60+ wines reviewed below and in the database, including the latest from Avennia, Broken Trust, Chehalem, Dunham, Flâneur, Illahe, L’Ecole No. 41, Liska, Ricochet, Ridgecrest, Rocky Pond, Sparkman, Trothe, Woodward Canyon, and Zenith.
Pinot Noir gets most of the love in Willamette Valley, but the area is quietly making some delicious Grüner Veltliner. The grape will be celebrated April 5th at a sold-out GrünerFest at Raptor Ridge Winery in Newberg.
“I think it has a great potential in the valley,” Wynne Peterson-Nedry, winemaker at Ridgecrest Wines, says of Grüner. Ridgecrest is one of the wineries pouring at the event. Peterson-Nedry also says that Grüner aligns well with what consumers are looking for at present. “We’ve seen recently, at least us personally, that there’s a big demand for diverse white wines.”
Ridgecrest planted its Grüner in 2006, and Peterson-Nedry has been working with it since 2009. Like any variety, part of making Grüner is figuring out how best to grow it.
“Grüner is a funny grape,” Peterson-Nedry says. “It’s much more stemmy and leggy in the cluster area than Pinot Noir. For us, the acidity can hold, but it can also crop relatively well.”
Anthony Sereni, director of winemaking at Flâneur Winery, which is also pouring at GrünerFest, agrees. “The fruit clusters are enormous,” he says. “We need to make sure we thin it down to have vegetative growth match up with the fruiting growth.”
Flâneur made its first Grüner from the winery’s La Belle Promenade Vineyard in the Chehalem Mountains appellation in 2021. At the time, the winery did comparative tastings of Austrian and Willamette Valley Grüners. The wines were also sent in to look at the chemistry.
“The wines from Oregon had a lower pH and were more acidic,” Sereni says. “It was kind of a surprise.”

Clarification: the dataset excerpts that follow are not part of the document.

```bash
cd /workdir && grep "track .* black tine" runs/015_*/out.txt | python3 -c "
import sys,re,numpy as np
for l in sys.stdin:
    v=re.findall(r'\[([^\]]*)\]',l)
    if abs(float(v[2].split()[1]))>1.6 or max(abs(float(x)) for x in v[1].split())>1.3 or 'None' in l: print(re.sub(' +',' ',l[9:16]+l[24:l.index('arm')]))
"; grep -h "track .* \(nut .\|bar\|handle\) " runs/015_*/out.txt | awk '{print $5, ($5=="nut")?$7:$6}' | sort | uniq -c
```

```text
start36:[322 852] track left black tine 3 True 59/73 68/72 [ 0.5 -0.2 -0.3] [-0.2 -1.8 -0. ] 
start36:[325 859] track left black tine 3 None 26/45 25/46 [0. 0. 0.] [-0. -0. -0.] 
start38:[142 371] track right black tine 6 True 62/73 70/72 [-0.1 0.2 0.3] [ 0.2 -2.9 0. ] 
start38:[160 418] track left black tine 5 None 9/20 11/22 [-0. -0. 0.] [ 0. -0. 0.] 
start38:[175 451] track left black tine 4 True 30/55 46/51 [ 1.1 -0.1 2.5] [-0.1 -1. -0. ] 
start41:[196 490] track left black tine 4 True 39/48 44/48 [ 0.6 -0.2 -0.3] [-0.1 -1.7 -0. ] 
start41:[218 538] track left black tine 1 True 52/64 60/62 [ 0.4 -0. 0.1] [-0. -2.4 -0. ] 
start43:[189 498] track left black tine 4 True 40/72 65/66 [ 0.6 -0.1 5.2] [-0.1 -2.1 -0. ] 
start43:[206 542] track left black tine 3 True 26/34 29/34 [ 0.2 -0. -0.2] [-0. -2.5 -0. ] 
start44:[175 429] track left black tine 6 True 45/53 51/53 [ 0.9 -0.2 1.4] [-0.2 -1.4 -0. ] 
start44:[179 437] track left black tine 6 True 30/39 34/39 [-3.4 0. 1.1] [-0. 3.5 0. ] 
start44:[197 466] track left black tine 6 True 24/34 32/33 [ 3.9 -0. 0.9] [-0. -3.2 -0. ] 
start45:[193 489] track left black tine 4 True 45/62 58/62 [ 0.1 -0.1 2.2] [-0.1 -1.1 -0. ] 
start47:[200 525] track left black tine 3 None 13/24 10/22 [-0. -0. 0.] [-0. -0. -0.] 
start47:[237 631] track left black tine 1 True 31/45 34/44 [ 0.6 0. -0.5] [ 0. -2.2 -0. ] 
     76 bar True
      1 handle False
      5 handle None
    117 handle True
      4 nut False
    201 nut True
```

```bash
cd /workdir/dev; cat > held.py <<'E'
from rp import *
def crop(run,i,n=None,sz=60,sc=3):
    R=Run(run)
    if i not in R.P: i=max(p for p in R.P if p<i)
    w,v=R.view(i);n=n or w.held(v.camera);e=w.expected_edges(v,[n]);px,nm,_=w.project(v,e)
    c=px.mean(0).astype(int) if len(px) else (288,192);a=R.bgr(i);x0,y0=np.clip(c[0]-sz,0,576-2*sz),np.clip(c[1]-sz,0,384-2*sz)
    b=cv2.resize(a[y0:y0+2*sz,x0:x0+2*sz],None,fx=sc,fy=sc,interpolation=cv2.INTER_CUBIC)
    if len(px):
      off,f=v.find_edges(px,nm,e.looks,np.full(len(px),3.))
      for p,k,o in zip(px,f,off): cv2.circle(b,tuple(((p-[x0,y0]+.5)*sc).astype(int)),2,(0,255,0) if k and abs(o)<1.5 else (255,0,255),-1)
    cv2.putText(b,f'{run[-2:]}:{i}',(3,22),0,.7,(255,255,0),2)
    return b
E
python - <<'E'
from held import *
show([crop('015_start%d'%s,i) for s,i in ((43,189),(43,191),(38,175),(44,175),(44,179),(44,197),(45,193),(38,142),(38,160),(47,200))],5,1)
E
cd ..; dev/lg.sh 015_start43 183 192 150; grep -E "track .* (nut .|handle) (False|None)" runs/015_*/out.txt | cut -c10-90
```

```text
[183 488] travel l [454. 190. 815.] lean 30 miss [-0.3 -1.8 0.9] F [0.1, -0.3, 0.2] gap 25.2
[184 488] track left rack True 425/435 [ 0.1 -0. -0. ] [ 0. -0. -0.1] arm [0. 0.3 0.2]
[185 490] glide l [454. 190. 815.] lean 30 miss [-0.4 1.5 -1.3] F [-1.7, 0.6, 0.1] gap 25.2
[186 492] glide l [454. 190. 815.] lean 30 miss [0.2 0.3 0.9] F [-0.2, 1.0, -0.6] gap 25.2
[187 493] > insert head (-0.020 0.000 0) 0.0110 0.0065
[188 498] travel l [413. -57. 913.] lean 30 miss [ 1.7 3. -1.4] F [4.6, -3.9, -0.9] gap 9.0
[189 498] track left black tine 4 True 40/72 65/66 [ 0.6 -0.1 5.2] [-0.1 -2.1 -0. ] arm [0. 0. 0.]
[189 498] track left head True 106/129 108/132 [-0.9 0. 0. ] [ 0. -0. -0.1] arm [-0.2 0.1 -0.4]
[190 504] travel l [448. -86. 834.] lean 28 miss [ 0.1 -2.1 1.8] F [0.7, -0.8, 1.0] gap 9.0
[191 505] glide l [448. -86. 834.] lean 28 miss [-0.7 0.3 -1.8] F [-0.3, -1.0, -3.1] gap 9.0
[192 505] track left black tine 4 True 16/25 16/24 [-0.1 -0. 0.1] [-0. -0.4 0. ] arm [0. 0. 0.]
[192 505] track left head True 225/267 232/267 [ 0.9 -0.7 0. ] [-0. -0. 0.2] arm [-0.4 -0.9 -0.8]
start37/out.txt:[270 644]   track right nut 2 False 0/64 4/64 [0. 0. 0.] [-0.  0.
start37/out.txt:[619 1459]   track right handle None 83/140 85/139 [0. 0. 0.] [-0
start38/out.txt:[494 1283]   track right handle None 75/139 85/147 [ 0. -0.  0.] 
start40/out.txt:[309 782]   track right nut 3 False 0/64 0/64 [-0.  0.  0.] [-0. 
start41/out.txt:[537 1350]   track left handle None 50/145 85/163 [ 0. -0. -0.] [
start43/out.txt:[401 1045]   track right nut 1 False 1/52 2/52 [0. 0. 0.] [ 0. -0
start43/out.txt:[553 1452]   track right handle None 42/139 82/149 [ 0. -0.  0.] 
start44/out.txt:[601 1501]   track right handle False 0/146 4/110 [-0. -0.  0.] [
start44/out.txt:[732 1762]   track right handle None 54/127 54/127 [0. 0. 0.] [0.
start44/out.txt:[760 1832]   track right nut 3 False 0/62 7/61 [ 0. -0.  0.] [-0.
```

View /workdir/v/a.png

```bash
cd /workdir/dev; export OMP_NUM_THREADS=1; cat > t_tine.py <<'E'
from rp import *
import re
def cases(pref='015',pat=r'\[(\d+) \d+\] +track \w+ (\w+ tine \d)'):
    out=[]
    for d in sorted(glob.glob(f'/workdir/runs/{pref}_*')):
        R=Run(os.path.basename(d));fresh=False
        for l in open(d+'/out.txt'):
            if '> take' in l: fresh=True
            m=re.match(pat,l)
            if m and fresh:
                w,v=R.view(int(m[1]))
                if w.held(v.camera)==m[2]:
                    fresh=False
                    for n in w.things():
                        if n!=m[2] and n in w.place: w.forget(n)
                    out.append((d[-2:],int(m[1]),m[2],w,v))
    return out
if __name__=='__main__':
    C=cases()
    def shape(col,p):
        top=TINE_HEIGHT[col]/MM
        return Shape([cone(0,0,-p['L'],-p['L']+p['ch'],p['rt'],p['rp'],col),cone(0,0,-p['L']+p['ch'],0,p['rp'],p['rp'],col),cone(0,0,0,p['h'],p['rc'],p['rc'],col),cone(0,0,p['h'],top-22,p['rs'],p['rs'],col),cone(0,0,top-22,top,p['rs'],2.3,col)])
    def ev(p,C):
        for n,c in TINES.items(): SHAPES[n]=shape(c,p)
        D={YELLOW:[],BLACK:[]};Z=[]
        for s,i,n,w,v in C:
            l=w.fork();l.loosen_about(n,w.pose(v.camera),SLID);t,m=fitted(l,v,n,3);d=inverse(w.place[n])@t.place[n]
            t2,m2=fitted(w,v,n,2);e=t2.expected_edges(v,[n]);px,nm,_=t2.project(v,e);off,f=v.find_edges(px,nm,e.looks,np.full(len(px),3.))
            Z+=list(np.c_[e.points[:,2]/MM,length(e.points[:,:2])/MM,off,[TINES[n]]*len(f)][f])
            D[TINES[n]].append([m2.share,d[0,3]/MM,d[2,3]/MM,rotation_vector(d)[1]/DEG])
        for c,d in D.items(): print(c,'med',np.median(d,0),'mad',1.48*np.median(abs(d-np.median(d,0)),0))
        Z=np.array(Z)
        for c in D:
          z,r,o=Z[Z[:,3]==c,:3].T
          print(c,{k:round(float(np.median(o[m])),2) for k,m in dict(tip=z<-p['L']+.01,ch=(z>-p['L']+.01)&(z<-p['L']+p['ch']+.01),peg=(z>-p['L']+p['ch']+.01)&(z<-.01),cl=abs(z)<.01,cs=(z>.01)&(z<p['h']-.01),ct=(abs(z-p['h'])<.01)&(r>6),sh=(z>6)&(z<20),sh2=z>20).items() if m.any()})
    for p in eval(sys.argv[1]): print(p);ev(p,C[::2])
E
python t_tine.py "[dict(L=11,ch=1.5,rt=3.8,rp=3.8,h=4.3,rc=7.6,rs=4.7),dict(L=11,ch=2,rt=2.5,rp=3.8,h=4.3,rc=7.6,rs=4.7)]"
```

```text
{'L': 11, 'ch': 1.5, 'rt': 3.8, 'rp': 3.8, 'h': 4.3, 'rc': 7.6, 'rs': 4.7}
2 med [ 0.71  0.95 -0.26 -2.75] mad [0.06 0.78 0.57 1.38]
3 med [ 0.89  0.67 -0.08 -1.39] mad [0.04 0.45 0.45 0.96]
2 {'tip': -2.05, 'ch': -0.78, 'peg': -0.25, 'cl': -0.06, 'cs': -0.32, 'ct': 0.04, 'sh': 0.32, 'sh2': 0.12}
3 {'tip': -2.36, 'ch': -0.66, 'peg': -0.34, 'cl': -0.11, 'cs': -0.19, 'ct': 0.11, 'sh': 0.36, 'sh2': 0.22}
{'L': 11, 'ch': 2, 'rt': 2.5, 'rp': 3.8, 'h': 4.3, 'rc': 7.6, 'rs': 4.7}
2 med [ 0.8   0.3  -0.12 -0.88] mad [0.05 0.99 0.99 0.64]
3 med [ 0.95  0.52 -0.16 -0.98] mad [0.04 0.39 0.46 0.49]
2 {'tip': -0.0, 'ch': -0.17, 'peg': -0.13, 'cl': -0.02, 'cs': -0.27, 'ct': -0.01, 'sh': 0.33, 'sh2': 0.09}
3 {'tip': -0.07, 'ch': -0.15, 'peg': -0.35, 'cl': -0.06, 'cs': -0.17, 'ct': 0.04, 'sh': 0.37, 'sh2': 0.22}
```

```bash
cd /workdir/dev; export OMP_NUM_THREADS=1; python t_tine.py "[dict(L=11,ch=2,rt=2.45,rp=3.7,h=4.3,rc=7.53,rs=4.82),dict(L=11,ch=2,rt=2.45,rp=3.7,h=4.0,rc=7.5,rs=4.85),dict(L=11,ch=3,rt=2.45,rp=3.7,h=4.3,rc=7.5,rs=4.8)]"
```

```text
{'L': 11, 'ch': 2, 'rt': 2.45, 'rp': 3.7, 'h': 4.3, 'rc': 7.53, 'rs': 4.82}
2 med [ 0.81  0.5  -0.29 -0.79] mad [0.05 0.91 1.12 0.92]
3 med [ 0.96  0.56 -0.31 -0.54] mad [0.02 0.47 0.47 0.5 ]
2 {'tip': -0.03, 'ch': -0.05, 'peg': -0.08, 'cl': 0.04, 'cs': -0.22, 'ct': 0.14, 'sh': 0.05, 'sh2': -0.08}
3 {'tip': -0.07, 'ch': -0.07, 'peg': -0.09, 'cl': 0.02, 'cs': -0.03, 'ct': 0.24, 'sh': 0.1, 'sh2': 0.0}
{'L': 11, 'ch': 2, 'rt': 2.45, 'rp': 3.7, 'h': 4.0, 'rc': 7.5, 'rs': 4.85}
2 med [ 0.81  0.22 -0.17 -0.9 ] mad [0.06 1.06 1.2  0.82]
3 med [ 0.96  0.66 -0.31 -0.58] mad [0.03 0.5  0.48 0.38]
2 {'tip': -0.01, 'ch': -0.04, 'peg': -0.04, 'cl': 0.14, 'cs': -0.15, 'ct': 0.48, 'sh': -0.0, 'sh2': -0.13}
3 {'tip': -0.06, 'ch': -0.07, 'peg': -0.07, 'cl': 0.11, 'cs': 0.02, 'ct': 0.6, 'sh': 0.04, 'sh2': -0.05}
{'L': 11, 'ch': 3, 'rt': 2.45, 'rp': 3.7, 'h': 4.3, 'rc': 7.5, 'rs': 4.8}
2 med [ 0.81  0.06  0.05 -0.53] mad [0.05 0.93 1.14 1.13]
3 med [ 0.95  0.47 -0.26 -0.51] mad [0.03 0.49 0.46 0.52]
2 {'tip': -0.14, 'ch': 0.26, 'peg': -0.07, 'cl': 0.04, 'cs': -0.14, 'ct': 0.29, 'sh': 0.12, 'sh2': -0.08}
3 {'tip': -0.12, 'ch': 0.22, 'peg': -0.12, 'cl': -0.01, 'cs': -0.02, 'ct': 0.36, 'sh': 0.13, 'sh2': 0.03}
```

Indeed, Willamette Valley’s cool, maritime climate leads to exceptional acid retention in its wine grapes. “That’s something that is a thread through a lot of our wines,” says Katie Santora, winemaker at Chehalem, also pouring at GrünerFest. “There is this acid retention in them all.”
In the winery, Chehalem works with a variety of fermentation vessels for its Grüner: concrete, neutral oak, and stainless steel. (Ridgecrest and Flâneur do as well.) “In the end, the blend is never the same because we’re trying to make the best rendition of vintage, and that’s totally vintage dependent as well,” Santora says.
In addition to experimenting with different vessels, part of working with Grüner in Willamette Valley is figuring out the area’s and each winery’s individual style. “Sometimes if you get an Austrian Grüner, it’ll either be very steely and focused, or it’ll be more on the fleshy, rounder side. I like somewhere in between,” Peterson-Nedry says.
While an increasing number of Willamette Valley producers are working with Grüner Veltliner, plantings remain relatively scarce. Chehalem and Flâneur each have about an acre of Grüner planted. Ridgecrest has a little over two. Additionally, consumer awareness of the variety remains limited.
“A lot of people don’t know what Grüner actually is,” Santora says. That puts the onus on the people working in the tasting room, but they embrace the task.
“I think the people that make Grüner in the Willamette Valley are very passionate about it because it is a hand sell,” Peterson-Nedry says.
Given the limited production, that seems likely to continue. However, the quality of Willamette Valley’s Grüner Veltliners speaks for itself. The wines I’ve tasted, including a number reviewed below, are delicious, varietally correct, and have a voice all their own. Still, Willamette Valley Grüner needs to get in line if it is to gain more attention.
“The valley is known for Pinot Noir, the next big push in most people’s minds is Chardonnay, and then behind that sparkling wine,” Sereni says. “Still, there’s a fair amount of people coming to the tasting room specifically asking for Grüner.”